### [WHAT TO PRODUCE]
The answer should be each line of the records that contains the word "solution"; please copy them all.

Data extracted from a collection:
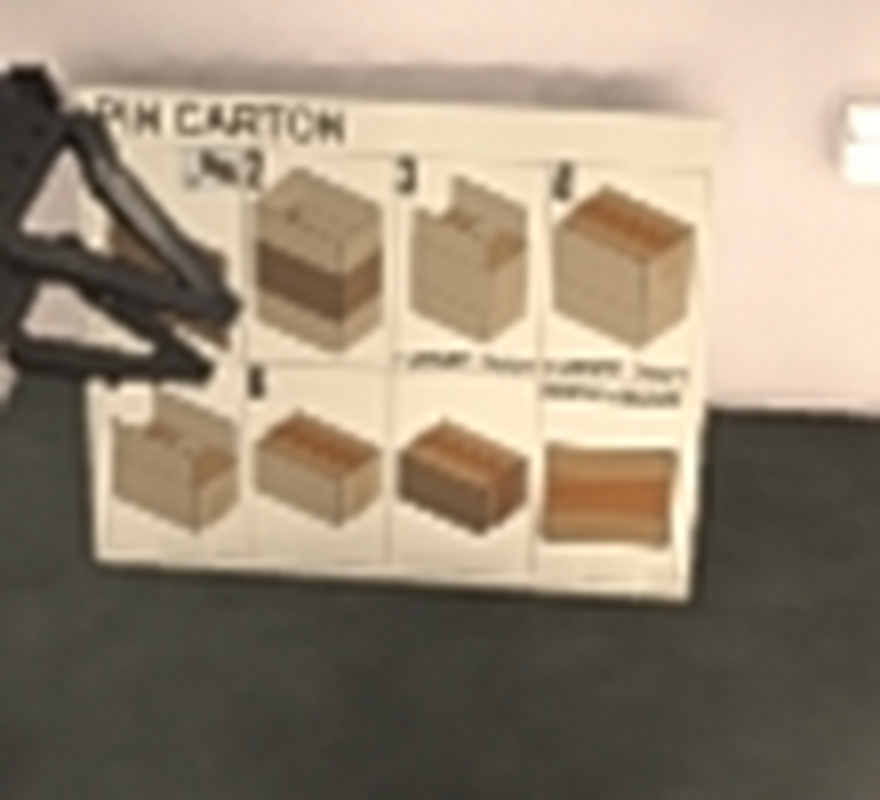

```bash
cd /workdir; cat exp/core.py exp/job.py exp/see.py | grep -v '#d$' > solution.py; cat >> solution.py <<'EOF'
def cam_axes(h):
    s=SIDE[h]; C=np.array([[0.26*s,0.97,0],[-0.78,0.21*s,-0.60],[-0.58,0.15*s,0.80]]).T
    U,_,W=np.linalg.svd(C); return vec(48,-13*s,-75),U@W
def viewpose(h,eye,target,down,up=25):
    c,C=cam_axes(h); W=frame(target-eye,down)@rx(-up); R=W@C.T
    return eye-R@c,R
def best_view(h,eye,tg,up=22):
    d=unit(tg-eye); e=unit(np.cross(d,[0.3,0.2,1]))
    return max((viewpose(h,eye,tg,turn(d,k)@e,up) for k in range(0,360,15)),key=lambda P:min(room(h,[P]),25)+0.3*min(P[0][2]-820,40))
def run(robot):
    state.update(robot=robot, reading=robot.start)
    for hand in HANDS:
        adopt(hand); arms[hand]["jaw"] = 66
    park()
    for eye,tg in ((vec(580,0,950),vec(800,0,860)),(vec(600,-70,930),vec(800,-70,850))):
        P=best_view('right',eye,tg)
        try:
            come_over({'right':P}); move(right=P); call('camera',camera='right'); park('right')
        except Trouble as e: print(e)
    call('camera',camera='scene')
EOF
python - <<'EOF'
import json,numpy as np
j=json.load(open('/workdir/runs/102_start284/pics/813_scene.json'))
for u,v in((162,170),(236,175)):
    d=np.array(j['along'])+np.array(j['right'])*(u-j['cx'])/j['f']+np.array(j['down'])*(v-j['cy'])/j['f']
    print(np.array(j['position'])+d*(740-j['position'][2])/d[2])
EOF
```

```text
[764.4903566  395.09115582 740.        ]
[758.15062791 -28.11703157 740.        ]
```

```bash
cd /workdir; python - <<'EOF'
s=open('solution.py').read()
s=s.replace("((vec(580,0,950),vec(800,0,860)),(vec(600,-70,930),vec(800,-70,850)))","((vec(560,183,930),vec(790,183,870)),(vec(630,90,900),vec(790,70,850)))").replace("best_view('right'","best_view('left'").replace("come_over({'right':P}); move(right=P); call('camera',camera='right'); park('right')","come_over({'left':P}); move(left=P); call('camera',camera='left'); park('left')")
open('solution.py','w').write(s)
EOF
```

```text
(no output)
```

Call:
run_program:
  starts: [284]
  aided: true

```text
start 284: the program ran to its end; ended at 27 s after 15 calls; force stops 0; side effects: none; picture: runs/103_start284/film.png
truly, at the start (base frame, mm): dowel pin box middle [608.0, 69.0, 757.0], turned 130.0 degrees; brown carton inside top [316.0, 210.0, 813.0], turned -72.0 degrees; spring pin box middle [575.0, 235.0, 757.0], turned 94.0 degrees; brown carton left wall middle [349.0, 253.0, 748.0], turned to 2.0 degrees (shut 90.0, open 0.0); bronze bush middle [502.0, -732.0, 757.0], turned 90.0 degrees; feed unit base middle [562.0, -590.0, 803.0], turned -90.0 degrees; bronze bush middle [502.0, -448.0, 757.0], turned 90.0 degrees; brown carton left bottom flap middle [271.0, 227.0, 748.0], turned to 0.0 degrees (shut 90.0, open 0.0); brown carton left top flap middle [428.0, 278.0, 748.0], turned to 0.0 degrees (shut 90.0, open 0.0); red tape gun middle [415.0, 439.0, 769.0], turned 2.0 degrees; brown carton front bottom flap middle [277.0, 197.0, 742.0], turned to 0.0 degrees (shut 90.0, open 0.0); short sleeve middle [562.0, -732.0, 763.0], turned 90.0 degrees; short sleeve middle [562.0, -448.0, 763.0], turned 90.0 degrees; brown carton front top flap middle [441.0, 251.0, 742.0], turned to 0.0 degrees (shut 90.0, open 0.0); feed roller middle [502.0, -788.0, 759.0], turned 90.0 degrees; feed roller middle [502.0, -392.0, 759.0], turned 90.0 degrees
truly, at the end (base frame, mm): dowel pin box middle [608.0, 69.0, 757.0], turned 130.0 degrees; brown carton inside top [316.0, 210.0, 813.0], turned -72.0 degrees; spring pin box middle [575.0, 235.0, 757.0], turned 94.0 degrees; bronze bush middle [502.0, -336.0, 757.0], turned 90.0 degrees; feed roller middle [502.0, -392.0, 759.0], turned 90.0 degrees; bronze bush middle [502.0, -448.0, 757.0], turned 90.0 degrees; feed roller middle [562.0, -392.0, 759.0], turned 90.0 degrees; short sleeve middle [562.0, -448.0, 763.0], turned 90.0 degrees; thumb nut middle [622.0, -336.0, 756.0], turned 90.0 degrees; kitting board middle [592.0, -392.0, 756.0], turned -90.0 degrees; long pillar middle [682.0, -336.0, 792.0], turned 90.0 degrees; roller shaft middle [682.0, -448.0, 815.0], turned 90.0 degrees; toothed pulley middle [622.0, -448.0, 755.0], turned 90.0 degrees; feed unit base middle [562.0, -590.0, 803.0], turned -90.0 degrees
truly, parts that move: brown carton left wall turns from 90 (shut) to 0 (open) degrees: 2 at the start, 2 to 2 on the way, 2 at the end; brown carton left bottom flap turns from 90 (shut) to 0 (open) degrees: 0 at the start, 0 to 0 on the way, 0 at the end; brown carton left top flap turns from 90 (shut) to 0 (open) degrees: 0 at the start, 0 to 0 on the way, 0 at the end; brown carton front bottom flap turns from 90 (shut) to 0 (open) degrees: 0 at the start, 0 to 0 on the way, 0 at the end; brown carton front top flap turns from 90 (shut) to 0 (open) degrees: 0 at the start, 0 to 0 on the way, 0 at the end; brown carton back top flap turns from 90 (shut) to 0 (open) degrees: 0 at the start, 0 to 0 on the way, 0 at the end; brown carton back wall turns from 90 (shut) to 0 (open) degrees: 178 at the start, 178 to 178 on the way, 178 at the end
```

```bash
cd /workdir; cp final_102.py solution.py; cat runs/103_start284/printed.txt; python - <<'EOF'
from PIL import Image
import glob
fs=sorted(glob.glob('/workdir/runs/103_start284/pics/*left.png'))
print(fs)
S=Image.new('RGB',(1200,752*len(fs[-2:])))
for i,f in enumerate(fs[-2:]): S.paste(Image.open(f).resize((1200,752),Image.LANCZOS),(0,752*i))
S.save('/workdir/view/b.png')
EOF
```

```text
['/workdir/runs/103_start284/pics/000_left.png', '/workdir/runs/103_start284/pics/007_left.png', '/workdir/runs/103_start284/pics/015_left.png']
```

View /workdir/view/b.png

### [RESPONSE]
cd /workdir; cat exp/core.py exp/job.py exp/see.py | grep -v '#d$' > solution.py; cat >> solution.py <<'EOF'
s=open('solution.py').read()
open('solution.py','w').write(s)
cd /workdir; cp final_102.py solution.py; cat runs/103_start284/printed.txt; python - <<'EOF'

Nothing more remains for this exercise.